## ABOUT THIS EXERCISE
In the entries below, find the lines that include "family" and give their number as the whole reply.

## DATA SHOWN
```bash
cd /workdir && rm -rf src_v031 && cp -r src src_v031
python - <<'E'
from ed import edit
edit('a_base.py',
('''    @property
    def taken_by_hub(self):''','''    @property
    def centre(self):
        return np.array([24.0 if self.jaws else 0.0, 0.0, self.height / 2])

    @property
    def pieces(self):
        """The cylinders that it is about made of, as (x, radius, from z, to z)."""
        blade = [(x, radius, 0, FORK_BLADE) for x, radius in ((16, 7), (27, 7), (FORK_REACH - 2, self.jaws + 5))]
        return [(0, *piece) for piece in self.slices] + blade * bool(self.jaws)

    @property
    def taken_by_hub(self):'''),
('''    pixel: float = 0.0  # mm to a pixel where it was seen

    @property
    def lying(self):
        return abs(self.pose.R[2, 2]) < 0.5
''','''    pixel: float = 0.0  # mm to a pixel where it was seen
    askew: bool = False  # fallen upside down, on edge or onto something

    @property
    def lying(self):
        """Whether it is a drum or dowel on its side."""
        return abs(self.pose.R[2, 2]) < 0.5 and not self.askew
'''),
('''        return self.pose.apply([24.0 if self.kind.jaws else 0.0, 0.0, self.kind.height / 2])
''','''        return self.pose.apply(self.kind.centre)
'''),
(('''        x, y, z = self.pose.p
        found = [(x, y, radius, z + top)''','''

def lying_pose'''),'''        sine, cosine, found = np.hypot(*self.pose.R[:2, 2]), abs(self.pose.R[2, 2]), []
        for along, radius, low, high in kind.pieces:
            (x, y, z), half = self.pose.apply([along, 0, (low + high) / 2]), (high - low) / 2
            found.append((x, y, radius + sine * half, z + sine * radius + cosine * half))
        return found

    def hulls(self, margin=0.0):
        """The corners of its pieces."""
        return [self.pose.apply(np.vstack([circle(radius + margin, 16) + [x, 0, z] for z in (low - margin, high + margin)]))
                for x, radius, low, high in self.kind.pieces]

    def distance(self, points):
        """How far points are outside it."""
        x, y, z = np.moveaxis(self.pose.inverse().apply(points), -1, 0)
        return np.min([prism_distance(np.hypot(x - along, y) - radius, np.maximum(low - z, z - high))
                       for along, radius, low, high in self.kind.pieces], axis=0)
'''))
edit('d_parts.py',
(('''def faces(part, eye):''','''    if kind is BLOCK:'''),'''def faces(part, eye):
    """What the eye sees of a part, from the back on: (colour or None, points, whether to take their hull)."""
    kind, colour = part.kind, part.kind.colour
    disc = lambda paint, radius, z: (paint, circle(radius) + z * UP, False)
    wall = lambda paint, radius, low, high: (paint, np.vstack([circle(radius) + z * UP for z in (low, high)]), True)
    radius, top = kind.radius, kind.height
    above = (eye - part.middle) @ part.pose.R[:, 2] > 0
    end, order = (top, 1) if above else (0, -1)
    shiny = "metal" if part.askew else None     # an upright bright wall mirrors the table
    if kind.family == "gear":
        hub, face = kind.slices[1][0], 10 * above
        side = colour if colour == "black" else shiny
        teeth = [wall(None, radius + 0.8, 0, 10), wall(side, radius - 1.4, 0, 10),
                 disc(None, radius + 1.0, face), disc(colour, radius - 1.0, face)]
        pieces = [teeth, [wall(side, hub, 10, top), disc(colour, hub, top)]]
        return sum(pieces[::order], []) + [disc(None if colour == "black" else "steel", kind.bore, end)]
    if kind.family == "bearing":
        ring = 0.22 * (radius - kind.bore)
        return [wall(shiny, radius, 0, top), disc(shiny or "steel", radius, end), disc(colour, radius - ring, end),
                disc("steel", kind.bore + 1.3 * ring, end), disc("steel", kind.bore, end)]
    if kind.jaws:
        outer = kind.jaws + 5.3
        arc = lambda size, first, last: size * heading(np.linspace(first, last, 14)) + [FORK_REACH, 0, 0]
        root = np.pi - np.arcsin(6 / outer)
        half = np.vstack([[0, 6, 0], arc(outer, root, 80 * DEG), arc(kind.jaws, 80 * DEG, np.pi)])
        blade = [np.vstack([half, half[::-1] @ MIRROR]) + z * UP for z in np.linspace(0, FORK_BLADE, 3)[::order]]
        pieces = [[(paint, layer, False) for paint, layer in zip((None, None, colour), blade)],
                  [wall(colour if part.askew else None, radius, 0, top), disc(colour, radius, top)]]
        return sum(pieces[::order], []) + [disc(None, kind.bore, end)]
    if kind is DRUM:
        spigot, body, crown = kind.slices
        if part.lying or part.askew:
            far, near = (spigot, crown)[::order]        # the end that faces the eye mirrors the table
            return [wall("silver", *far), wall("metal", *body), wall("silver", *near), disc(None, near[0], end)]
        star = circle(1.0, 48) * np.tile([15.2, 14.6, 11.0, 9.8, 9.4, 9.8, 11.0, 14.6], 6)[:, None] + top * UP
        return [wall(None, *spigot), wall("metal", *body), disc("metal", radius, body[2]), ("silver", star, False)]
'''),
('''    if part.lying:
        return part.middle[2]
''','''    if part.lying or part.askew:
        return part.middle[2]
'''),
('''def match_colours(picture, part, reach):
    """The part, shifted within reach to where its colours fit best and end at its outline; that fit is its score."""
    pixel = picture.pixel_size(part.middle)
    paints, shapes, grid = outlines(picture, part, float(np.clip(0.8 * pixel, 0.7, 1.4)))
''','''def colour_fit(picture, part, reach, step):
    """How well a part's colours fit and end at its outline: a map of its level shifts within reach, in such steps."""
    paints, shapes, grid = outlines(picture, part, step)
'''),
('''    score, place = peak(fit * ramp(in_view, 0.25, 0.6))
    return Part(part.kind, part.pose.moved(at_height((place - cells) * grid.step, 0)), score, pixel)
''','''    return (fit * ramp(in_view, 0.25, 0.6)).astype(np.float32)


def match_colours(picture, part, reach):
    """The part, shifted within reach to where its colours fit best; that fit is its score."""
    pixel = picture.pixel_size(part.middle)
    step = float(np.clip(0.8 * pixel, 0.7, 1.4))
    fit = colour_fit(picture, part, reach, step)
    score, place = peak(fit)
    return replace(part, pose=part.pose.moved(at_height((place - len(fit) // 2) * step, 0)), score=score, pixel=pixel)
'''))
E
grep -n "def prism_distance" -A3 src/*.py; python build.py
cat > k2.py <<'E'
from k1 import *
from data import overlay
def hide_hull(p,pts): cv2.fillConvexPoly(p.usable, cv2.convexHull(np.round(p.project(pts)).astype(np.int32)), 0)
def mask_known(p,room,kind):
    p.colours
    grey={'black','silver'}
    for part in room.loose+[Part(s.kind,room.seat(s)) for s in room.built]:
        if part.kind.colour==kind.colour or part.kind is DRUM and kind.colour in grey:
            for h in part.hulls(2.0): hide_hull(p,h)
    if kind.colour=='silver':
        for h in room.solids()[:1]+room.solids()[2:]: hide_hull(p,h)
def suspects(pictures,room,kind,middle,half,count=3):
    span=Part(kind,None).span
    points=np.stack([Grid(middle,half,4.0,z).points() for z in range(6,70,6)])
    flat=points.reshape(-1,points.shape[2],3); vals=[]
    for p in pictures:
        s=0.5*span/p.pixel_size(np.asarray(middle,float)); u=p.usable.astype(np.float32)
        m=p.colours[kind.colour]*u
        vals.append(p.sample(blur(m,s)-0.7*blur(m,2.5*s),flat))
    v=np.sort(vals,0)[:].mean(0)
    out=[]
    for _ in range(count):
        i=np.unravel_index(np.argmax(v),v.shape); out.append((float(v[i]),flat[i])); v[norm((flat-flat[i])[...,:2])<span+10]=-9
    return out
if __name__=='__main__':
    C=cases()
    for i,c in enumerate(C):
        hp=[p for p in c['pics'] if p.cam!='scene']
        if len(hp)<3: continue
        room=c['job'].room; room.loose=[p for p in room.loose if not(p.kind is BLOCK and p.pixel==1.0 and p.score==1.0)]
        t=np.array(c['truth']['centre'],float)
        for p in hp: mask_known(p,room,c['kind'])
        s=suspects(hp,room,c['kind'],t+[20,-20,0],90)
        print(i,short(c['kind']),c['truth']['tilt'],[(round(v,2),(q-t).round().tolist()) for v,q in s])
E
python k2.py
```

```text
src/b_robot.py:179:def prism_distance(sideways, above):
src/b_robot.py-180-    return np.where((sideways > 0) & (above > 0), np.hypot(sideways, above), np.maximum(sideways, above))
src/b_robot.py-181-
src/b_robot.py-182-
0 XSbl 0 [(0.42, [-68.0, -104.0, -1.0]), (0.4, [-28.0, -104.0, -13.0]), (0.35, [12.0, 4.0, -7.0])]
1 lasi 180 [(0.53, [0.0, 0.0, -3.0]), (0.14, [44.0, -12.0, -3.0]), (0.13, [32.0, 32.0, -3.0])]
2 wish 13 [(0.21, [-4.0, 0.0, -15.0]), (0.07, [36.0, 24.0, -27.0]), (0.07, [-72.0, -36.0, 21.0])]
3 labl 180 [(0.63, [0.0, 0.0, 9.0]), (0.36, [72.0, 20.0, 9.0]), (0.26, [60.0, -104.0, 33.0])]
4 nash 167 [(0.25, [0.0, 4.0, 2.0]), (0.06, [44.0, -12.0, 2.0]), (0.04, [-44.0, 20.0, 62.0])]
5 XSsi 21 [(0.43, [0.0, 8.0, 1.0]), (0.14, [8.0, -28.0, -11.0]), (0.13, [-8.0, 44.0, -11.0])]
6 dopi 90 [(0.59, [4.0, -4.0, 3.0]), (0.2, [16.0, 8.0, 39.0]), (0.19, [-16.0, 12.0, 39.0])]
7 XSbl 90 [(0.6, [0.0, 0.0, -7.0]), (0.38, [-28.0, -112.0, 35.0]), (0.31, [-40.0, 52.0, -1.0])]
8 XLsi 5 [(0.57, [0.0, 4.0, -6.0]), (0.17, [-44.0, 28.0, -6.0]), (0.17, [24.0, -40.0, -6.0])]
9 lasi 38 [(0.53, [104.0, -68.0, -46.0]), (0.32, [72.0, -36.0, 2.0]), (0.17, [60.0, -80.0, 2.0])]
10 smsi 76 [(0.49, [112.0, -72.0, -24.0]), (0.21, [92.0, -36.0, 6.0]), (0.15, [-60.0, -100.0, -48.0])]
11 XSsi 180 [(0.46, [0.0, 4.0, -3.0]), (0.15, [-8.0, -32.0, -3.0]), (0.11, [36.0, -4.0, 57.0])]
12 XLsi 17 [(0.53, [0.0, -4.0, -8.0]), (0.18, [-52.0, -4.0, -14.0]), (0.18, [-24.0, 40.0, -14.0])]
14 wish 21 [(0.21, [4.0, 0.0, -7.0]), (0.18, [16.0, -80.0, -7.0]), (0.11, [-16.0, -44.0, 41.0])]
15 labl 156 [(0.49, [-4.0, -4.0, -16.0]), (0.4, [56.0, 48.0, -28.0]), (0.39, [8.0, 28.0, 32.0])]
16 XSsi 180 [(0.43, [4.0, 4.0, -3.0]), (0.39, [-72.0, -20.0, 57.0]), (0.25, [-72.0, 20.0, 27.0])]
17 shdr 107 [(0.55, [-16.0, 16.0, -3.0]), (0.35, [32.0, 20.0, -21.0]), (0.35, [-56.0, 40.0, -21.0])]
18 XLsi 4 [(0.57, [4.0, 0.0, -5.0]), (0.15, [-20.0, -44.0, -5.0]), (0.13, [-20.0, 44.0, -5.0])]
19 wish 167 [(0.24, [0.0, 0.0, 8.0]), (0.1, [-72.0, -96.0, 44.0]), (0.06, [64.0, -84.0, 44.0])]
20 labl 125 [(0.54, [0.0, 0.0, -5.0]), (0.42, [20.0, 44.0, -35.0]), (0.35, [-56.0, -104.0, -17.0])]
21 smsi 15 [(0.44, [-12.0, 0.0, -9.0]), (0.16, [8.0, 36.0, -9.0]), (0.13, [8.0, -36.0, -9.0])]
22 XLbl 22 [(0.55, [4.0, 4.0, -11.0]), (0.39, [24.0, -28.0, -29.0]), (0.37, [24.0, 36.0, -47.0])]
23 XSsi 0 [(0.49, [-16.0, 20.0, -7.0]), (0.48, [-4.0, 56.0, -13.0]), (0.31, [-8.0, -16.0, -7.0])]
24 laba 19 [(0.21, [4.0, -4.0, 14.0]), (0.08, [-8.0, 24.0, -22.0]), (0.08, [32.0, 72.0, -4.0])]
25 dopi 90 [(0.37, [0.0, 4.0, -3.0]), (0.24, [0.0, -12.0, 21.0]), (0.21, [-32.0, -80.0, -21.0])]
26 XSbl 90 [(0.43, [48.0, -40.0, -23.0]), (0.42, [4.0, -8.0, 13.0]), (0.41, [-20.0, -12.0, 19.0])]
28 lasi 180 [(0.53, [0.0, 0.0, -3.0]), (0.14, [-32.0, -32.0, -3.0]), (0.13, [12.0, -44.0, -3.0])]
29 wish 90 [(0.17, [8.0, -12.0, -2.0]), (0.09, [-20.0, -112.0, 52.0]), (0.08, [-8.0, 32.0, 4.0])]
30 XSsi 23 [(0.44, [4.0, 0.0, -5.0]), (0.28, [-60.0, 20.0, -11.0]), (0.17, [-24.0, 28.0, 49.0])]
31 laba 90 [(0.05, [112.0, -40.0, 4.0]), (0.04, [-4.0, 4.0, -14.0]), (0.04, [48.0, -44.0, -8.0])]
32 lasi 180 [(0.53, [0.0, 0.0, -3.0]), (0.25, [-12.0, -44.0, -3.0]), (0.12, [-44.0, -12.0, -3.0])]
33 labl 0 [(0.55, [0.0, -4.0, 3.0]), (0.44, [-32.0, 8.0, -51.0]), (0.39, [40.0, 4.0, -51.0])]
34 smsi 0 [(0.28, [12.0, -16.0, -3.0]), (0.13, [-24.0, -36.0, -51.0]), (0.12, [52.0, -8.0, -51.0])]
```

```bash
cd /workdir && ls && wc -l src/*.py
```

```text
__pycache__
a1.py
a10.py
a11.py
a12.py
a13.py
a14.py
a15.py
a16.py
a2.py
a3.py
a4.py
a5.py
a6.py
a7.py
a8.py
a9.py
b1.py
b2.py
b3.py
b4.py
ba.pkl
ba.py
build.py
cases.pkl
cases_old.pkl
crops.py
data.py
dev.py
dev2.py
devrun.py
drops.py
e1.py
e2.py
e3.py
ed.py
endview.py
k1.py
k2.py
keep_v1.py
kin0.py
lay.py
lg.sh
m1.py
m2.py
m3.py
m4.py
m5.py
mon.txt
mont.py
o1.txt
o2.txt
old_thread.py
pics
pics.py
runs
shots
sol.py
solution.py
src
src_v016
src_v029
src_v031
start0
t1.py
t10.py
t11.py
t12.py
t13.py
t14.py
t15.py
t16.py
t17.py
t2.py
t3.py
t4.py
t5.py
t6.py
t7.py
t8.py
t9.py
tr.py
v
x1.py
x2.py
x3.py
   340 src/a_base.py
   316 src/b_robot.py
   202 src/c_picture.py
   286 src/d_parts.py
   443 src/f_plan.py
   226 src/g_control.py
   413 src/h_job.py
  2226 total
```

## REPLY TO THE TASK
2